L’inaspettato e l’atteso

bocageAtteso, dobbiamo dirlo, era il freddo “ristoratore” di questi giorni: poche storie, le piante e con loro tutto l’ecosistema di queste latitudini ne hanno bisogno per entrare finalmente in dormienza e osservare un periodo di riposo come si deve.

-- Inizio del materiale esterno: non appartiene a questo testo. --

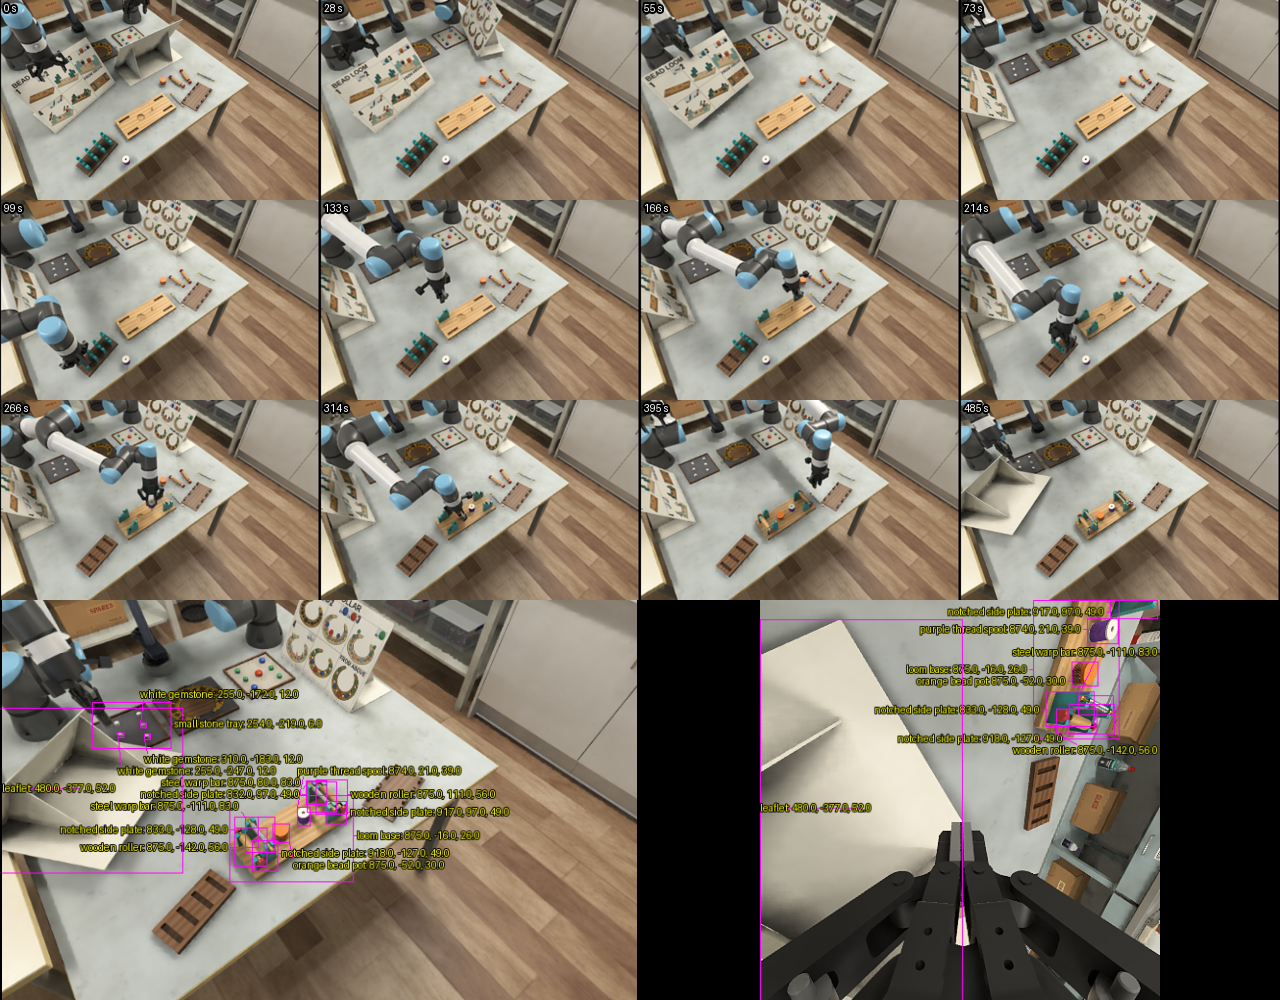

Certo, ci vorrebbe anche un po’ più pioggia, anzi molta più pioggia che penetri in profondità nel terreno facendo lavorare le radici, ma ci accontentiamo… Peraltro il freddo vero è durato tre o quattro giorni, mentre oggi eravamo di nuovo sui 12° C di temperatura massima: più che sopportabile, anzi perfetta per dedicarci ai lavori “tosti” che ci stanno impegnando in questi giorni, ovvero l’eliminazione di alcuni alberi pericolanti e la conseguente riduzione dei tronchi in tocchi di formato adatto per il camino!

Oltre a questo, proseguono con una certa calma la pulizia della stradina comunale, dalla quale si recuperano foglie, terra e pietrume per il compost, e almeno in parte la raccolta delle foglie secche (fico e noce soprattutto) per provare a produrre terriccio di foglie, fresco e friabile. Senza dimenticare qualche piccolo lavoro di bricolage e, numerosissimi, le idee e i progetti per l’evoluzione prossima ventura.

Fiore di borragine, 5 dicembre
Fiore di borragine, 5 dicembre

Nelle nostre mezze giornate a Tuchel, in cui buona parte della nostra attenzione è irrimediabilmente inghiottita dalla presenza di Loretta, c’è sempre qualche piccola sorpresa da scoprire, qualche segnale da decifrare, o semplicemente qualche momento di sospesa bellezza di cui inebriarsi senza pensieri e senza parole.